Dari ‘Abdullah bin ‘Umar berkata, “Ketika orang-orang shalat subuh di Quba’, tiba-tiba datang seorang laki-laki dan berkata, “Sungguh, telah turun ayat kepada Rasulullah shallallahu ‘alaihi wasallam, beliau diperintahkan untuk menghadap ke arah Ka’bah. Maka orang-orang yang sedang shalat berputar menghadap Ka’bah, padahal pada saat itu wajah-wajah mereka sedang menghadap negeri Syam. Mereka kemudian berputar ke arah Ka’bah.”
Dari sini dapat dilihat, bahwasanya Rasulullah tidak mungkin mengutus satu orang utusan untuk menyampaikan perintah atau larangannya kecuali khabar yang akan dibawanya itu merupakan hujjah yang harus diterima, padahal bisa saja Rasulullah mengutus satu orang kelompok.
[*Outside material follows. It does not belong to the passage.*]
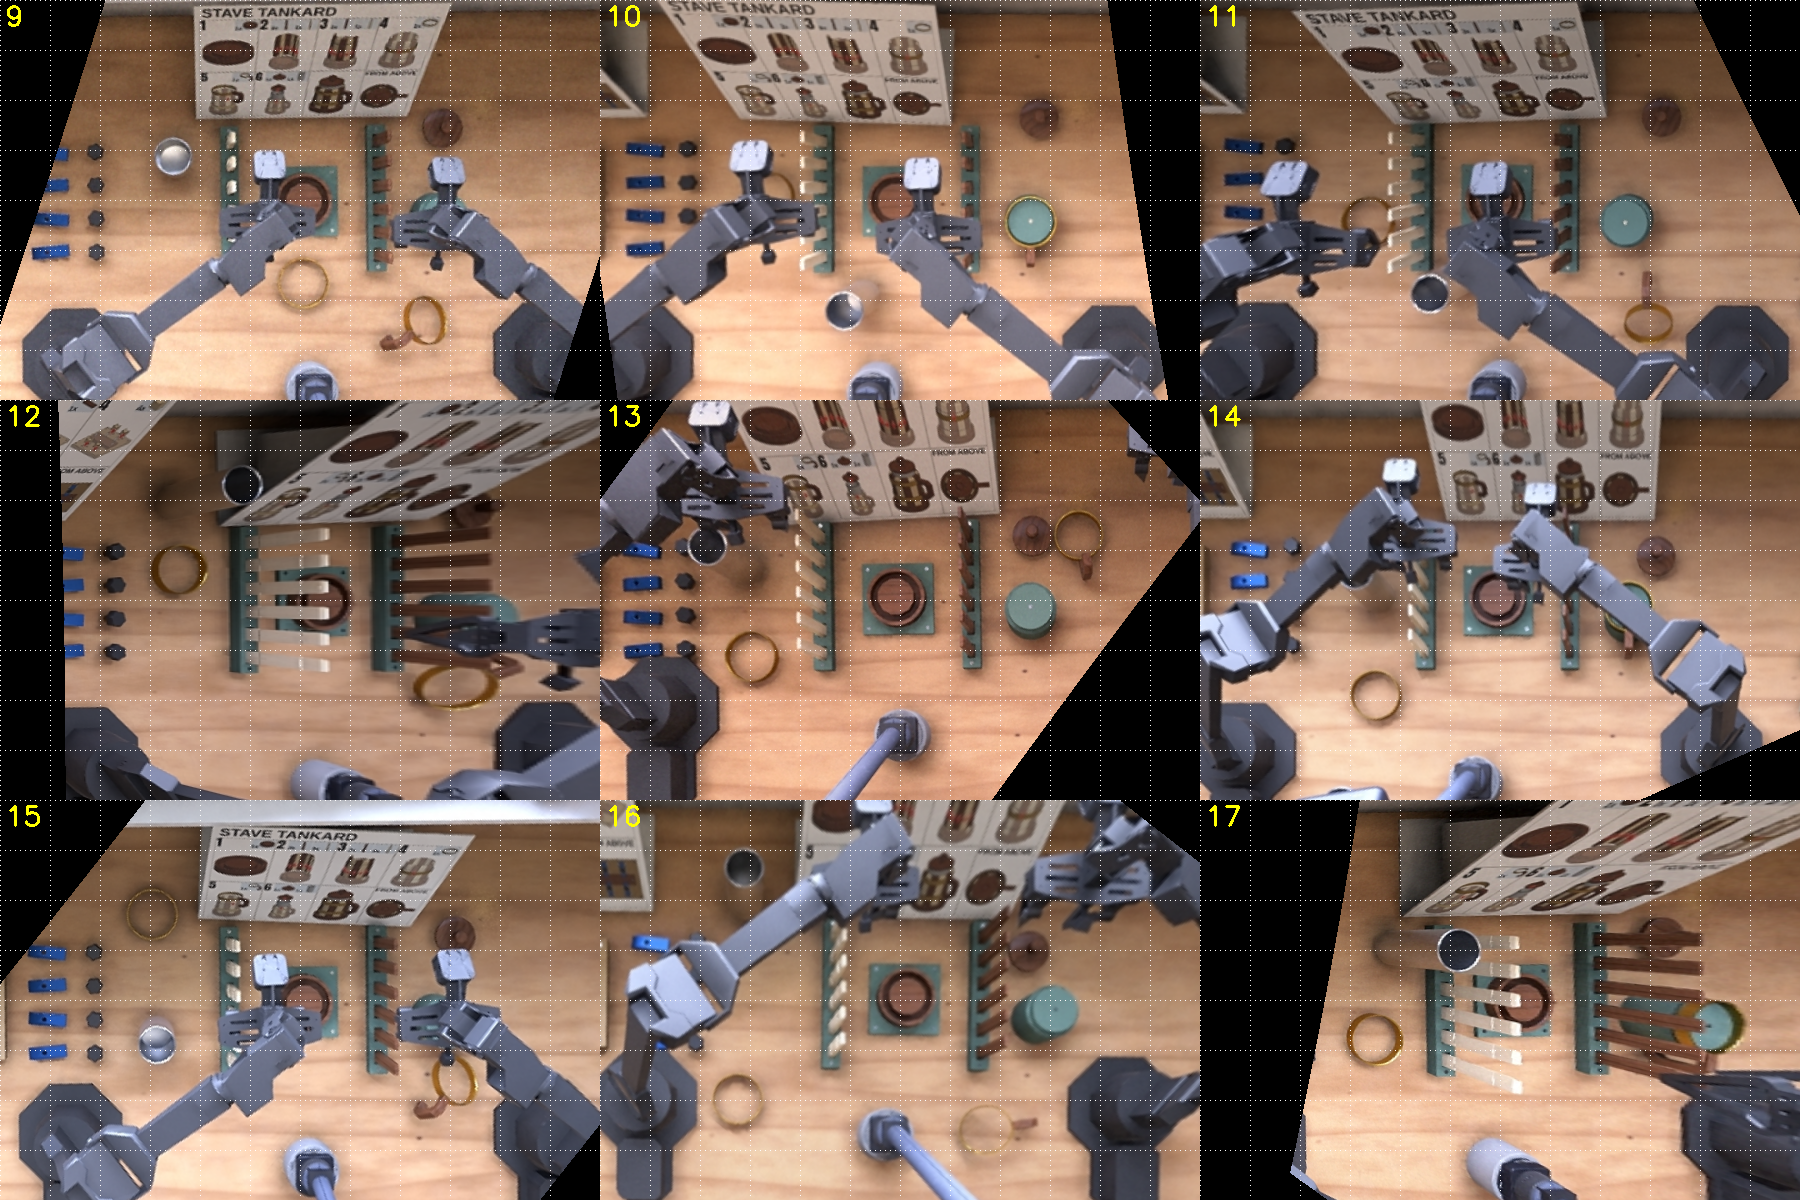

Tetapi Rasulullah mencukupkan dengan mengutus satu orang utusan yang diketahui kejujurannya. Menurut Imam Syafi’i, ketika datang seseorang yang jujur, maka tidak seorang pun pantas berkata bahwa, “Kamu hanya satu orang dan kami tidak berhak megambil sesuatu yang belum kami dengar dari Rasulullah bahwa sesuatu itu wajib bagi kami”.